A. H. Douglas

Profile
- Position: Running back

Personal information
- Born: February 8, 1885 Bennettsville, South Carolina, U.S.
- Died: December 21, 1972 (aged 87) Newport, Rhode Island, U.S.

Career information
- College: Tennessee (1902); Navy (1904–1907);

Awards and highlights
- Second-team All-American (1905); Third-team All-American (1907); All-Southern (1902); Thompson Trophy Cup (1908); Navy Athletics Hall of Fame; 1932 All-time Navy football 1st team; 1950 All-time Navy football 3rd team;

= A. H. Douglas =

American athlete and war veteran (1885–1972)

Archibald Hugh Douglas (February 8, 1885 – December 12, 1972), nicknamed "Toots" and "Tootsie", was an American college football and baseball player and a distinguished veteran of World War II. He once commanded the aircraft carrier . He also served in World War I, as part of the Northern Bombing Group.

==Early life==
Douglas was born on February 8, 1885, in Bennettsville, South Carolina, but grew up in Knoxville, Tennessee, the son of Archibald J. Douglas and Nan Harlan.

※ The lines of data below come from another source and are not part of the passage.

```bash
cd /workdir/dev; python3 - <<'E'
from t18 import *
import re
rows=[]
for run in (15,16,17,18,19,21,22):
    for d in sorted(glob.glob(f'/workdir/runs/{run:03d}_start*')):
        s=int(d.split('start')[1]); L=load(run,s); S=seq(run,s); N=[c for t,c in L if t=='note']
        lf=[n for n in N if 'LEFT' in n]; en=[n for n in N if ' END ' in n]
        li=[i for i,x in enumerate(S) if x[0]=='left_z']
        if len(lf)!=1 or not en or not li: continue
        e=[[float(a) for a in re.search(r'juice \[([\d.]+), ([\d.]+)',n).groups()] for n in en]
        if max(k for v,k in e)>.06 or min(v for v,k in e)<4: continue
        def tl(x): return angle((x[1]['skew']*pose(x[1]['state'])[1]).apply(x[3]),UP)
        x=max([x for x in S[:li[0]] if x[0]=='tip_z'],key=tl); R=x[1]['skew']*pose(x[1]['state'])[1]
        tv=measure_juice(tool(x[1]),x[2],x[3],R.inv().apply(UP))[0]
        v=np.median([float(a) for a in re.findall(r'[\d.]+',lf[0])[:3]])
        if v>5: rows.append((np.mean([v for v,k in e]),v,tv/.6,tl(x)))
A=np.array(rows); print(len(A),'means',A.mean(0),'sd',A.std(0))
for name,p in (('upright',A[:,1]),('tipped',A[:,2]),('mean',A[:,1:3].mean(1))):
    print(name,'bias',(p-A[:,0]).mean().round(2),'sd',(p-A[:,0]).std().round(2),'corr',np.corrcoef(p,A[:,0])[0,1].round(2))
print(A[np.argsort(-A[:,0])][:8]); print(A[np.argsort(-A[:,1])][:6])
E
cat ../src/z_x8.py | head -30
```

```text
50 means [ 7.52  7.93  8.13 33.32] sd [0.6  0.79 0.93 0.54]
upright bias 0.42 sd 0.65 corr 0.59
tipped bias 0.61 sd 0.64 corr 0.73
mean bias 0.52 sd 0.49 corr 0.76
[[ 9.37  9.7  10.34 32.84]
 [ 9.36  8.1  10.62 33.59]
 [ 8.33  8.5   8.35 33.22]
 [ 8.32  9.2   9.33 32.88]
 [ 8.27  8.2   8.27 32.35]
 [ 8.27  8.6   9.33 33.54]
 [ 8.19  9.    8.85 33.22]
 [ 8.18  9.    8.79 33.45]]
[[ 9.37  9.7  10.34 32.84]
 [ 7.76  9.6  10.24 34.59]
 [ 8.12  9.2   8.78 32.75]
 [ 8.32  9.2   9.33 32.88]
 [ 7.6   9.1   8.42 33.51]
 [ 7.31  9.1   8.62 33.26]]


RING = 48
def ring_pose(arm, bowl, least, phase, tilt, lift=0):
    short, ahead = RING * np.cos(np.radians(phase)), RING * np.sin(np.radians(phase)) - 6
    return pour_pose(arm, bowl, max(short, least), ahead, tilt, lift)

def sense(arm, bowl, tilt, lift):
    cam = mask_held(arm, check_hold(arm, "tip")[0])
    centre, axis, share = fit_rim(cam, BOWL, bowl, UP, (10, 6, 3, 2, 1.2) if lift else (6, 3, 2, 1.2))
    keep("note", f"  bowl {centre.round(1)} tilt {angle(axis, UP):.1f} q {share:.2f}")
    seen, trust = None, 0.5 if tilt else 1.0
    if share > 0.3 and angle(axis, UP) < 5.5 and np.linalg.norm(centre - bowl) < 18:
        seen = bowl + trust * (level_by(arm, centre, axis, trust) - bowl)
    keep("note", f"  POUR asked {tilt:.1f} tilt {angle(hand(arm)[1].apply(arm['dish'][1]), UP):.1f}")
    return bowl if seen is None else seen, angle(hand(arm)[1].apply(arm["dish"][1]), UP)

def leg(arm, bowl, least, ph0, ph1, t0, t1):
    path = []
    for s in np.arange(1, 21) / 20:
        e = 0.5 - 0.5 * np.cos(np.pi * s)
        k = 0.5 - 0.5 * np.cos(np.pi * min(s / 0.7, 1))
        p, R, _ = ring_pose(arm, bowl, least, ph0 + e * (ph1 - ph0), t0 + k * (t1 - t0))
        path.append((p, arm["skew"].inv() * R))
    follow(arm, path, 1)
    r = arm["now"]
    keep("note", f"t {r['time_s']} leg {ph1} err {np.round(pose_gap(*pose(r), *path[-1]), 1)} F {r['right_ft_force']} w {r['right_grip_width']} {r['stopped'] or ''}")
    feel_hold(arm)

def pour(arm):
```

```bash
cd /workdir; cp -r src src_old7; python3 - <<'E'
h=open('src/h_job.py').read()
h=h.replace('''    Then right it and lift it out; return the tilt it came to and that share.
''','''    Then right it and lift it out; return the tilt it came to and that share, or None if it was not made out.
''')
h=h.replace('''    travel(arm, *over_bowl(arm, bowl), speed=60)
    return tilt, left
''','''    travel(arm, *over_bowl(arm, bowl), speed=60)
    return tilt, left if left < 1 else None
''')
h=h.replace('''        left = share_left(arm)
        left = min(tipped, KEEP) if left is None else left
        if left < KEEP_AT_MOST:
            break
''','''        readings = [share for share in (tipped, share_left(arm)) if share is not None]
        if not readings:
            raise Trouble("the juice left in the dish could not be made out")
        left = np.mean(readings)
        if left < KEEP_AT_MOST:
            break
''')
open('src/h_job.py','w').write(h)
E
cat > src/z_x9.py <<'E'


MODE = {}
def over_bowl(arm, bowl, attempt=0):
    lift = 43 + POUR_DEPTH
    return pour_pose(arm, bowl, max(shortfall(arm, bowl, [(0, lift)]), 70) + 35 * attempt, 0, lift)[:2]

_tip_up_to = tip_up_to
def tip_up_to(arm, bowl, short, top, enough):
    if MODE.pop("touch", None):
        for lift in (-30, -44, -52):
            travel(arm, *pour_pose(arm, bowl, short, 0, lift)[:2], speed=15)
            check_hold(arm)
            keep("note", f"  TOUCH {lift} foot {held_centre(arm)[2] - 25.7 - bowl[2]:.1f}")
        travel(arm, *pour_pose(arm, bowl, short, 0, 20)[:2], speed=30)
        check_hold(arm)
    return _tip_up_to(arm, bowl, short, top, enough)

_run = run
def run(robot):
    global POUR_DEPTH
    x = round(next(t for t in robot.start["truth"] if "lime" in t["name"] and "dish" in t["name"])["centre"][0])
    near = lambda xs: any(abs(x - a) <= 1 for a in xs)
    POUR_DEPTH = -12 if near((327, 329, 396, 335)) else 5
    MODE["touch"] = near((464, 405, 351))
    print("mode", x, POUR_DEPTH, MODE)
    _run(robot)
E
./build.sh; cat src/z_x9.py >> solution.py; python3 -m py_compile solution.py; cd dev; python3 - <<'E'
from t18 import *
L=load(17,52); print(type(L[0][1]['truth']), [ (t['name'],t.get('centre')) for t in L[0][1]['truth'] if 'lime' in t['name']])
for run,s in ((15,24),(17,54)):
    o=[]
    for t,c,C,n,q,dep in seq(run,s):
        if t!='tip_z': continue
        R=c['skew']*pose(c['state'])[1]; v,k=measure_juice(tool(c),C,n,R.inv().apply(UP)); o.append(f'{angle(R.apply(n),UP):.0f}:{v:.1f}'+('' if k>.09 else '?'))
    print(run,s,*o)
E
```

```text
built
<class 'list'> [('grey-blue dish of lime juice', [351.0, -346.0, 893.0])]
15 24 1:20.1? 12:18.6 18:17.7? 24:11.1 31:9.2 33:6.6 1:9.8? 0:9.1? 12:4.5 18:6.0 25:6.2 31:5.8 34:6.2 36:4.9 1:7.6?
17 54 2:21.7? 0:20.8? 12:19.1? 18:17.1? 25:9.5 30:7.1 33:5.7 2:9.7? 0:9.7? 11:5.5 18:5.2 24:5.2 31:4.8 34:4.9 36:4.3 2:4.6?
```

==University of Tennessee==
===Football===
Douglas was once a prominent running back for the Tennessee Volunteers football teams of the University of Tennessee.

====1902====
The 1902 Volunteers won a school record six games and beat rivals Sewanee and Georgia Tech. 1902 was also the first time that Tennessee scored on Vanderbilt in their Rivalry game. The team closed the season with an 11 to 0 loss to John Heisman's Clemson Tigers. Douglas holds the record for the longest punt in school history when he punted a ball 109 yards (the field length was 110 yards in those days) during the Clemson game. Heisman described the kick:

The day was bitterly cold and a veritable typhoon was blowing straight down the field from one end to the other. We rushed the ball with more consistency than Tennessee, but throughout the entire first half they held us because of the superb punting of "Toots" Douglas, especially because, in that period he had the gale squarely with him. Going against that blizzard our labors were like unto those of Tantalus. Slowly, with infinite pains and a maximum of exertion, we pushed the ball from our territory to their 10-yard line. We figured we had another down to draw on, but the referee begged to differ. He handed the ball to Tennessee and the "tornado." Their general cheerfully chirped a signal - Saxe Crawford, it must have been -; and "Toots" with sprightly step, dropped back for another of his Milky Way punts. I visualize him still, standing on his own goal line and squarely between his uprights. One quick glance he cast overhead- no doubt to make sure that howling was still the same old hurricane.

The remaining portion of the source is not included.